Thursday, June 16

1st Time EVER

 . .  . getting a family picture with everyone looking at the camera AND smiling! Yay! We had pictures done with our family photographer, Amanda Joy Photography. Remember she is the one that we won the photo contest with at the beginning of the year, Best of 2010.  It was time to have some pictures taken as we were celebrating many special occasions: Bradley turning 5, Cameron turning 1, Baby Davis' pregnancy, our 10th wedding anniversary, and Austin is 2.5! That is a lot of stuff to pack into one photo session, but I think she did it. Here is our sneak peak. Check out her blog or scroll down and see the few pictures. We highly recommend her for your photography needs; she is awesome!







Wednesday, June 15

Take 10,379 and couting . . .

It seems like it takes that many pictures to get a decent one- and by decent I mean I may be fortunate, at the end of an at-home photo session, to have ONE where all 3 kids are looking. I can't imagine what it's going to be like with FOUR children, 5 and under. I'm thinking I may have to starting taking pictures of just 2 at a time. . . . we shall see. By now, I know that you can NOT try to plan anything with children because they can be soooo unpredictable.
So, I was just going to give you a glimpse into what it takes to get one cute picture. I was home alone with the kids, getting ready for swim lessons on the last day. They were very excited and running around with their bathing suits on- that yes, coordinated. Hey, if I have to buy clothes then I may as well buy them stuff that matches- makes it easier to keep up with them when we're off too- because I know exactly what colors to look for if someone tries to run off and I'm constantly going down the alphabet making sure everyone is accountable for- just the mommy in me! :-)

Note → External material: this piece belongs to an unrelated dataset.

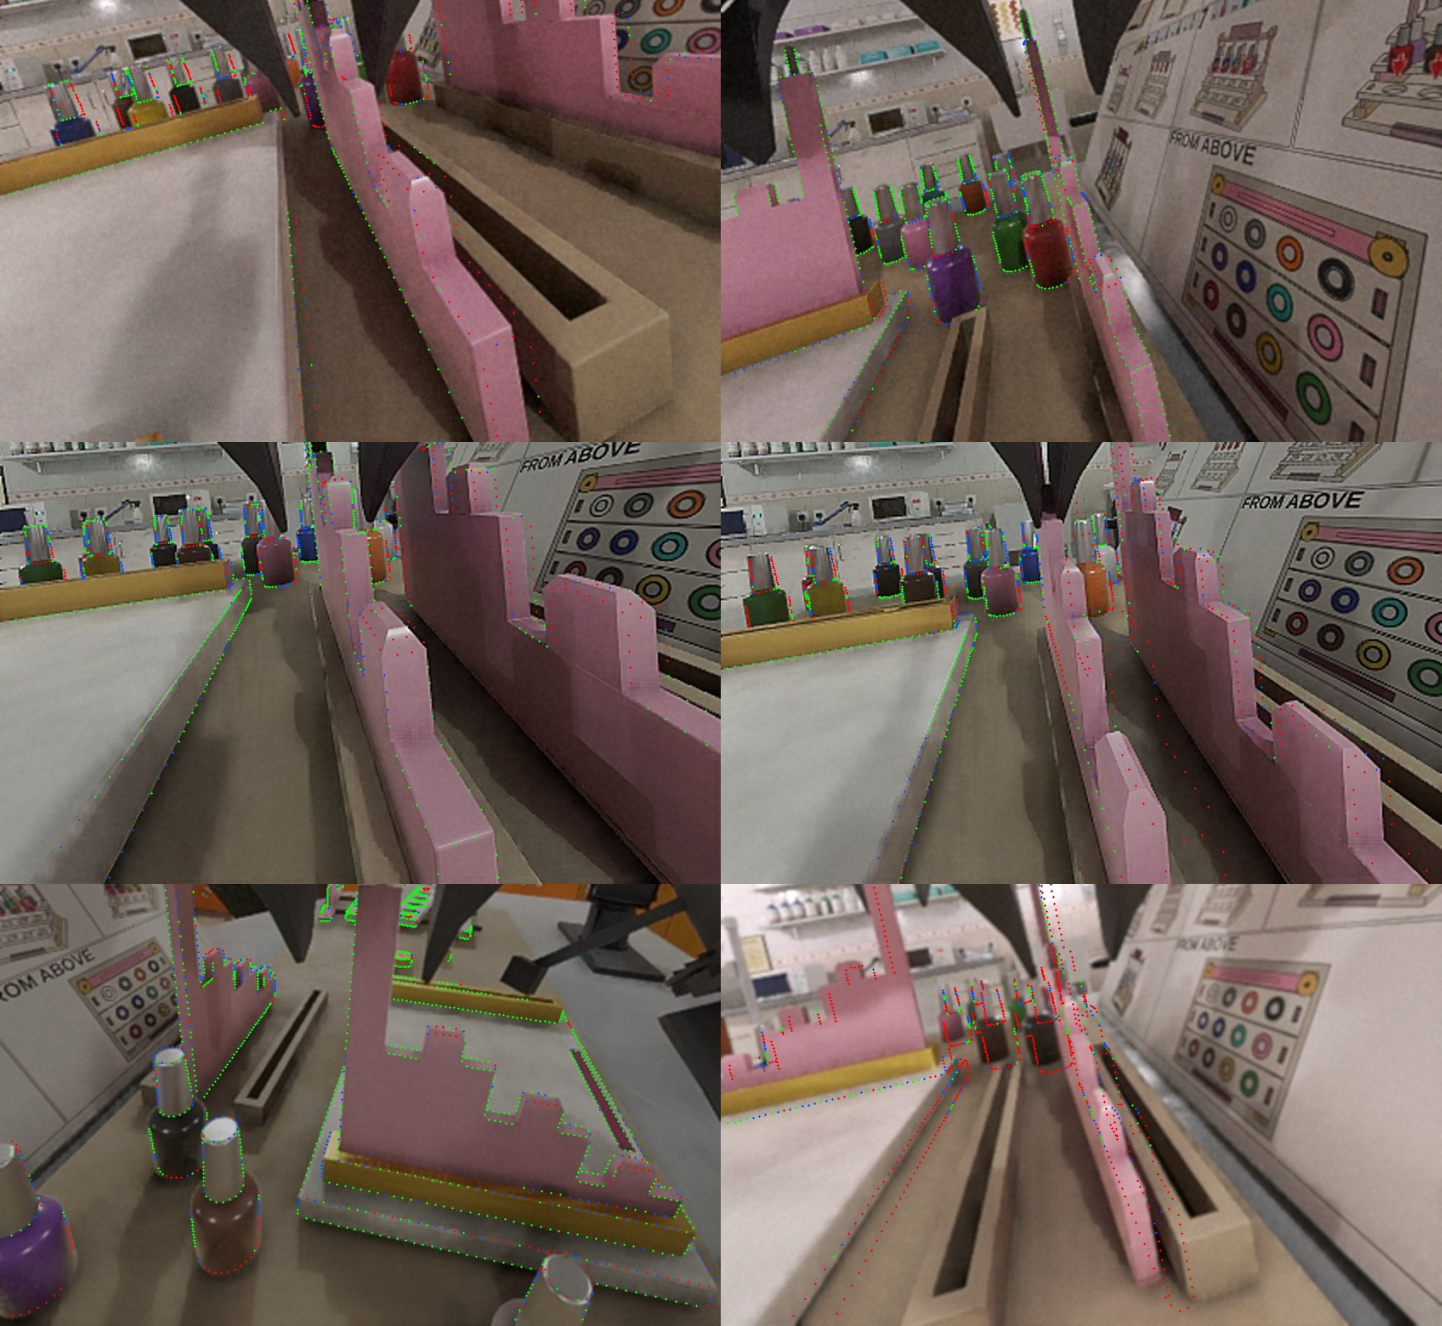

Take 1- Gave A the sunglasses to make him happy, put the bow in C's hair, and told Bradley to hold her . . . it's a NO GO. Let's try again. . .


Told the boys to pay attention,  told B not to hold C this time,  put her beside B, and grabbed the camera. Then, look who decides to lie down- no go again folks. Again?


Finally the boys are smiling and looking- so cute, but what is C looking at?


We have success- everyone is looking! But can I get one where everyone is smiling?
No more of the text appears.